L’article de Chantal Mouffe est très nettement hostile au retour de cette « hypothèse ». Cette idée « convoque, selon elle, une vison antipolitique de la société, où tout antagonisme aurait été supprimé et où la loi, l’État et les autres institutions régulatrices auraient perdu toute pertinence ». Selon elle, « le mythe du communisme (...) qui implique très clairement le fin de la politique, doit être abandonné ». À la perspective d’une élimination du pouvoir, devrait être opposée l’idée d’une démocratisation radicale sur le fond d’antagonismes qui ne disparaîtront jamais.

Les autres contributions critiquent non pas tant l’hypothèse communiste que les modalités de son affirmation. Franck Fischbach rappelle que le communisme n’est pas d’abord un idéal orientant nos actions. Il est avant tout « la construction et l’accumulation de conditions anticapitalistes au sein même du capitalisme ». Toni Negri affirme, dans le même sens, qu’il n’y a pas de communisme sans ontologie historique. Le dédain de Badiou pour les institutions héritées du passé, son désintérêt pour les contenus du capitalisme contemporain sont les contreparties d’une promotion trop abstraite du communisme. Le philosophe communiste se doit d’analyser les formes actuelles de la lutte des classes, identifier les institutions existantes les plus favorables à l’émancipation. L’idée communiste n’aura d’épaisseur historique qu’à ce prix.

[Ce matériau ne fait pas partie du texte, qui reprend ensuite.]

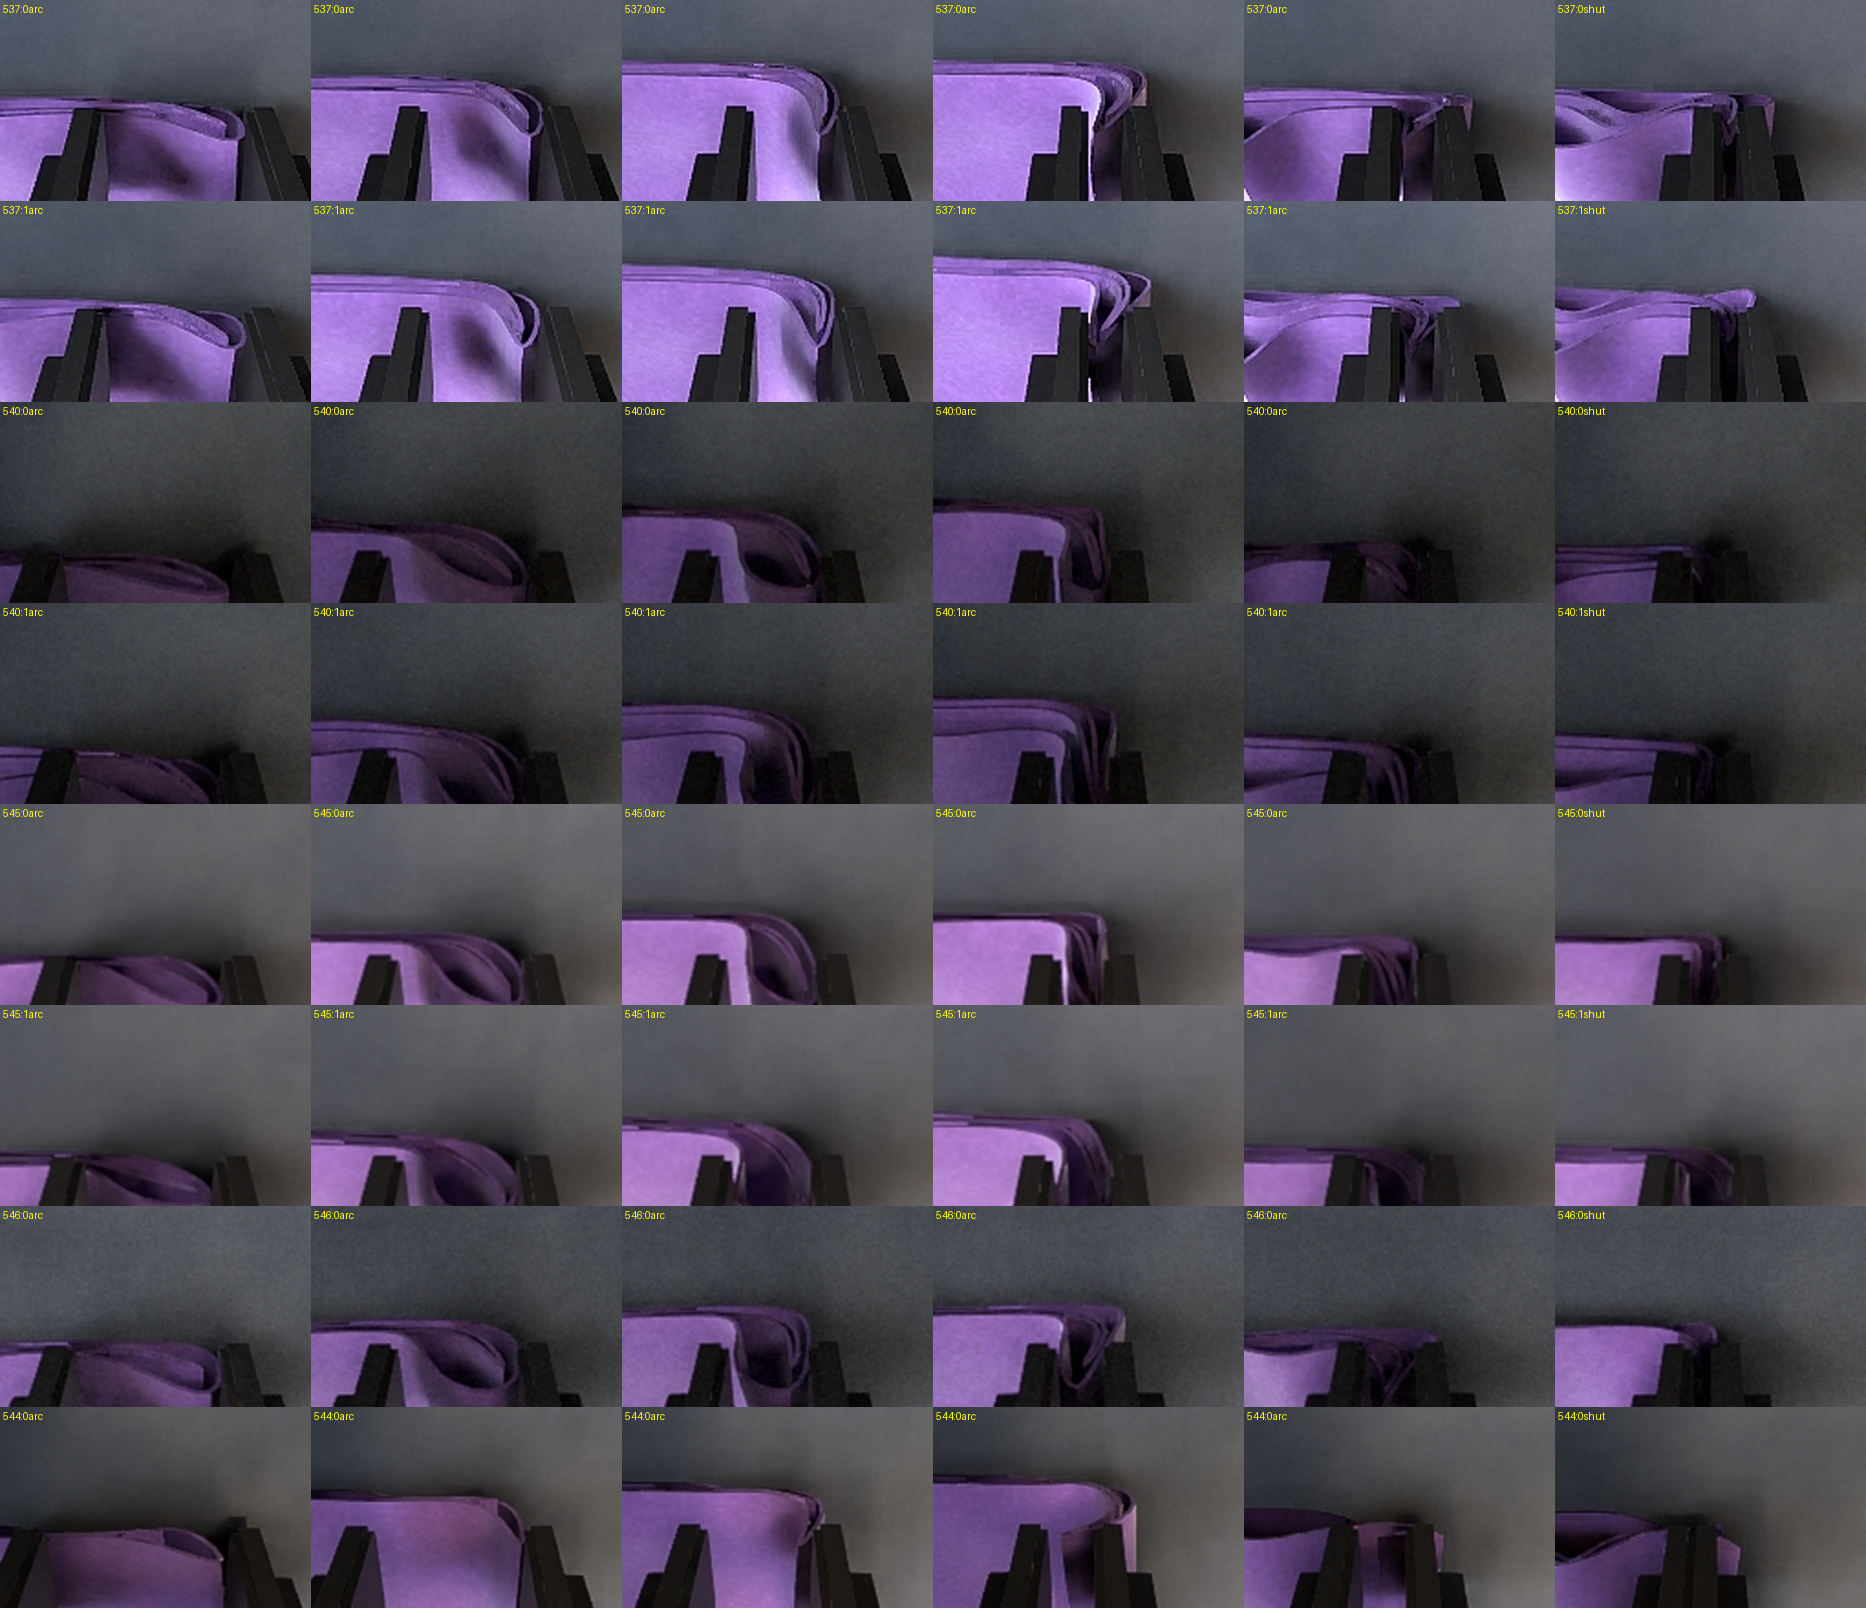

Autre point de désaccord. La promotion actuelle du communisme s’accompagne d’une vigoureuse critique du socialisme. Plusieurs contributions pointent le caractère problématique de cette opposition. D’abord, force est de constater que les textes classiques du mouvement ouvrier utilisent le plus souvent ces termes comme des synonymes (dans le IIe Internationale, socialisme, communisme et collectivisme sont des équivalents). Ensuite, parce que cela permet de faire de l’URSS, République socialiste, une page de l’histoire du socialisme, opération permettant d’occulter toute réflexion sur les liens entre l’idée communiste et ce qui s'est fait en son nom. S’il convient de critiquer l’idée d’un lien nécessaire entre l’idée et son incarnation, il est sans doute trop facile de nier toute relation.

Outre ce dossier, la revue propose un entretien avec le sociologue et historien Immanuel Wallerstein sur le néolibéralisme et la crise actuelle, replacés dans une dynamique historique large, réflexion engagée depuis plusieurs numéros déjà.